First, pupils may not know that the expression “inaccurate result” is not precise enough unless being told so explicitly. To the average Secondary 1 pupil, who is just an apprentice in observing nature and recording his or her observations, the phrase “inaccurate result” may already seem very accurate. Therefore the science teacher clearly needs to teach the pupils the conventions of writing science as well as doing science. When I was in the classroom, I noticed that a significant number of pupils immediately followed the teacher’s advice and wrote in their Practical books that the value observed would be less than the true value.

Second, the teacher starts with one pupil’s response and explains why that response is insufficient. At least in her class, this was an efficient method of pointing out and correcting errors in students’ writing. Other pupils may then realise that the teacher is talking about a common error.

Third, phrases such as “inaccurate result” can be taken as non-technical or semi-technical and may not be perceived by teachers as particularly “hard”. But research has shown that pupils may find it hard to include these semi-technical words in their writing, along with technical words in science.

According to Wellington (2000, p. 168), technical words in science fall into four broad categories:

  1. Naming words, e.g. “meniscus”;
  2. Process words, e.g. “evaporation”;
  3. Concept words, e.g. “energy”; and
  4. Mathematical words and symbols.

Teachers should spend at least some time investigating how pupils use the different types of words in their writing, how and why they may stumble, and how best we can help them.

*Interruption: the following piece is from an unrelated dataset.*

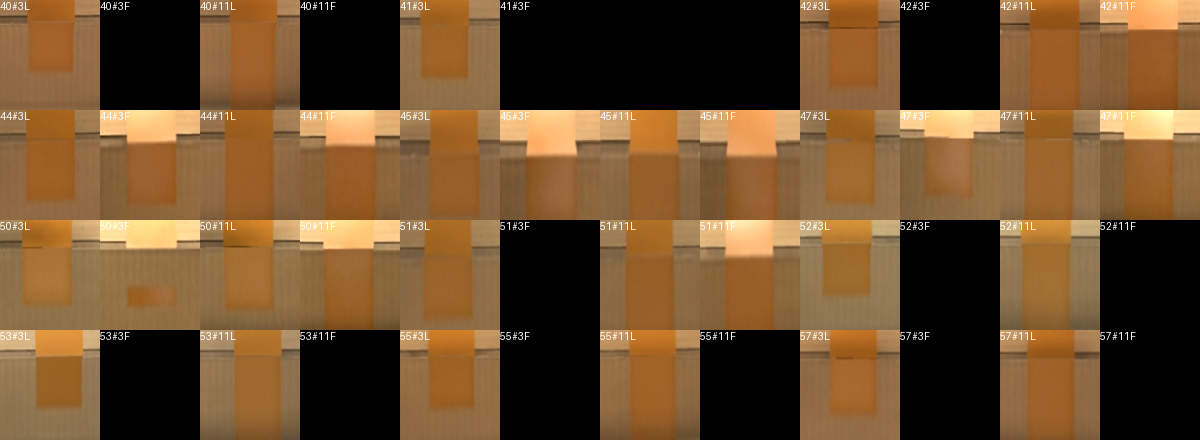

As hinted at by the teacher in the above transcript, where pupils cannot use words appropriately in their writing, they cannot think appropriately either. This means that they have not mastered the concepts in question and that learning has not taken place sufficiently. Hence the need for the science teacher to be aware of possible difficulties words pose for the pupils.

On the other hand, words are part but not all of science writing; they are not the whole story. After all science writing does not consist of words piled up in a random manner.

In the next article, we will discuss how to teach science writing through the use of writing frames organised into text types such as reports, explanation, argumentation and experimental reports (Wellington & Osborne, 2001).

1 The use of the ellipsis ‘…’ indicates that some parts of her speech have been removed to save space. Square brackets ‘[  ]’ are used to give the contextual information accompanying the talk.

2 Pseudonym is used.

References
Wellington, J. (2000). Teaching and learning secondary science: Contemporary issues and practical approaches. London: Routledge.

Wellington, J., & Osborne, J. (2001). Language and literacy in science education. Buckingham: Open University Press.